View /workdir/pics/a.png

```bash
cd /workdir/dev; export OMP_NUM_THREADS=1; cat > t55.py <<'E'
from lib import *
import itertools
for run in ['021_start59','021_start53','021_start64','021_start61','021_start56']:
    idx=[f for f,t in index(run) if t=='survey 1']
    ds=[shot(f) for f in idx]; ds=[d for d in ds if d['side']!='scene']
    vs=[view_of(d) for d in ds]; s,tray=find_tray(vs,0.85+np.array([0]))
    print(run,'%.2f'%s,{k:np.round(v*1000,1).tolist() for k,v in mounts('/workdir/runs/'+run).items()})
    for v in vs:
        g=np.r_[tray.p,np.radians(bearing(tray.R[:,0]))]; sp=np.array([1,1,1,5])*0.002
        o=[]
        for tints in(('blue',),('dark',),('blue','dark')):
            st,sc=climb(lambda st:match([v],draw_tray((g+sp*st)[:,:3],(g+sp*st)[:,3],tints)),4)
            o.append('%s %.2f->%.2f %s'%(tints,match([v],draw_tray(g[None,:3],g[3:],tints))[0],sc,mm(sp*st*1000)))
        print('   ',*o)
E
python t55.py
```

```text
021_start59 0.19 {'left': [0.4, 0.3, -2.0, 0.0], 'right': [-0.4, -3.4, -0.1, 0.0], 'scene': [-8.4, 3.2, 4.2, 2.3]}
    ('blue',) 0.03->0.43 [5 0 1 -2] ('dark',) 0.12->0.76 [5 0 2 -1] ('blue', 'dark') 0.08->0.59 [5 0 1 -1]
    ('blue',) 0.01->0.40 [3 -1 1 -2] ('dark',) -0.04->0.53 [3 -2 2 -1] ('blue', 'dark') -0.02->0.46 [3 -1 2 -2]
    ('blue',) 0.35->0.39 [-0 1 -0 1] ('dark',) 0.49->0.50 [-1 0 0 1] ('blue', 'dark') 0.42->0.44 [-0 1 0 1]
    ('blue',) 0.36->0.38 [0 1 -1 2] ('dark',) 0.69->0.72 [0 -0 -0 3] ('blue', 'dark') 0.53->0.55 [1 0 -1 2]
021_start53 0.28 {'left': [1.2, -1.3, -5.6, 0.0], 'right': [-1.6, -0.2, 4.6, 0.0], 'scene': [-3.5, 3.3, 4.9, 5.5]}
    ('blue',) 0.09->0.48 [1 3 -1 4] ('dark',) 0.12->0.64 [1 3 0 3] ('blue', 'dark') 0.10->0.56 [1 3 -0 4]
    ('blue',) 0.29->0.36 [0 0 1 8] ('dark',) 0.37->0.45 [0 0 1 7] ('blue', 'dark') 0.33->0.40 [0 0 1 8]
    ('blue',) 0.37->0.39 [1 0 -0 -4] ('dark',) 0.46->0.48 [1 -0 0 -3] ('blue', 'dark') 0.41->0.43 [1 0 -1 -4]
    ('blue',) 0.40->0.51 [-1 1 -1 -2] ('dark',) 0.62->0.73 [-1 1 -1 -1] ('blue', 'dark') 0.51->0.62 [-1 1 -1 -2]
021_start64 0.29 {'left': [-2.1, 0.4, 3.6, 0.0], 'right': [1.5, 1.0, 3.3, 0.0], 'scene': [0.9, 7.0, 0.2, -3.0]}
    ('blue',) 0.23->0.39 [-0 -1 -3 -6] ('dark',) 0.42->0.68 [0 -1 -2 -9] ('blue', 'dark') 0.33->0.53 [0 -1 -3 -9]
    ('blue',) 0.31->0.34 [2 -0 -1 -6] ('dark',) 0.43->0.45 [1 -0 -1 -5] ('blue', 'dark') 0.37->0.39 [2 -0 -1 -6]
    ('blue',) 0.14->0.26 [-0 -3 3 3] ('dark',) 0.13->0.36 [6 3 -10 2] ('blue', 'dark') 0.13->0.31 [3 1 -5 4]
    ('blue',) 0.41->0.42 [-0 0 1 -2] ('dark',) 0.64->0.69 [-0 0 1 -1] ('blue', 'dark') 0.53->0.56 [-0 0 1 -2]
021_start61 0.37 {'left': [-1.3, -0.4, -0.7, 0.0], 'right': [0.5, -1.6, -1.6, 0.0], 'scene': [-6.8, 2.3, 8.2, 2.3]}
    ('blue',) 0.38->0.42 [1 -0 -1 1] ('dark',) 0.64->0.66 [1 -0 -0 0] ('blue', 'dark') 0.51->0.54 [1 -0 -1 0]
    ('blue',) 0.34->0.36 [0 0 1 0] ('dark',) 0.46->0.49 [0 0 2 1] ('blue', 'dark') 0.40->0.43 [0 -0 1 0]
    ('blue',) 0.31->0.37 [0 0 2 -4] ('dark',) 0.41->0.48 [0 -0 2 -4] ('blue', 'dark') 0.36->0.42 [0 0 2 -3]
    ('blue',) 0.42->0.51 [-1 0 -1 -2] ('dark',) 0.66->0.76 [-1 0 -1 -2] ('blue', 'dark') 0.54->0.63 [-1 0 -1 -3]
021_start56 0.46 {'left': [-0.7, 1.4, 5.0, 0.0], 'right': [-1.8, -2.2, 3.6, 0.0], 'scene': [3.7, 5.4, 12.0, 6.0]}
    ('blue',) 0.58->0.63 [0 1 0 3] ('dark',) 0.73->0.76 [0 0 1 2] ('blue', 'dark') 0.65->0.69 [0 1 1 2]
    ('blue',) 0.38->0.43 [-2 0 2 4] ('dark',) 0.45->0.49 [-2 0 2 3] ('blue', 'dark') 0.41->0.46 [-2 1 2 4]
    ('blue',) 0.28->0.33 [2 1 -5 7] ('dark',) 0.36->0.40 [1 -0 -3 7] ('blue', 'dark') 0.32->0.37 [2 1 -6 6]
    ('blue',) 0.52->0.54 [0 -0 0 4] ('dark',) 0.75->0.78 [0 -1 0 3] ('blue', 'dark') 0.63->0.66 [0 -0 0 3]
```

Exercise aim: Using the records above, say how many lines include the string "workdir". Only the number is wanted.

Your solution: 3